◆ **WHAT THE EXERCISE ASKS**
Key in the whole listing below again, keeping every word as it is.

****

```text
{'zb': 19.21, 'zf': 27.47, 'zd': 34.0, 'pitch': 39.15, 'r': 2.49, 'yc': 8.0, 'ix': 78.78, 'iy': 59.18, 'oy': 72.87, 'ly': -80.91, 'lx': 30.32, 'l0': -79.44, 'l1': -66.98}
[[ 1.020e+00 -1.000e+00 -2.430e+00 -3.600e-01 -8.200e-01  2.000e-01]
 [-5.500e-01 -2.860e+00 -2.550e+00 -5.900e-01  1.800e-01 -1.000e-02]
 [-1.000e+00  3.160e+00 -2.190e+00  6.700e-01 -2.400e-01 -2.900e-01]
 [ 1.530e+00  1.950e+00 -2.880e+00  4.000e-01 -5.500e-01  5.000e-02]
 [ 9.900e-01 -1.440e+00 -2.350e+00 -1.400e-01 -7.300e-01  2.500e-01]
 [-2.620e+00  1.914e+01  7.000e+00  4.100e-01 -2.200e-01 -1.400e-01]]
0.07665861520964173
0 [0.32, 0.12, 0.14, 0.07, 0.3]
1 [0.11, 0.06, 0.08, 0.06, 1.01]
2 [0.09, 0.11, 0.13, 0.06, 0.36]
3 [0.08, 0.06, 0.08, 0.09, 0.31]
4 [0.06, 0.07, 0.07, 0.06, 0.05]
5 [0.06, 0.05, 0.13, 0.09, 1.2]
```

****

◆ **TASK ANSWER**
```text
{'zb': 19.21, 'zf': 27.47, 'zd': 34.0, 'pitch': 39.15, 'r': 2.49, 'yc': 8.0, 'ix': 78.78, 'iy': 59.18, 'oy': 72.87, 'ly': -80.91, 'lx': 30.32, 'l0': -79.44, 'l1': -66.98}
[[ 1.020e+00 -1.000e+00 -2.430e+00 -3.600e-01 -8.200e-01  2.000e-01]
 [-5.500e-01 -2.860e+00 -2.550e+00 -5.900e-01  1.800e-01 -1.000e-02]
 [-1.000e+00  3.160e+00 -2.190e+00  6.700e-01 -2.400e-01 -2.900e-01]
 [ 1.530e+00  1.950e+00 -2.880e+00  4.000e-01 -5.500e-01  5.000e-02]
 [ 9.900e-01 -1.440e+00 -2.350e+00 -1.400e-01 -7.300e-01  2.500e-01]
 [-2.620e+00  1.914e+01  7.000e+00  4.100e-01 -2.200e-01 -1.400e-01]]
0.07665861520964173
0 [0.32, 0.12, 0.14, 0.07, 0.3]
1 [0.11, 0.06, 0.08, 0.06, 1.01]
2 [0.09, 0.11, 0.13, 0.06, 0.36]
3 [0.08, 0.06, 0.08, 0.09, 0.31]
4 [0.06, 0.07, 0.07, 0.06, 0.05]
5 [0.06, 0.05, 0.13, 0.09, 1.2]
```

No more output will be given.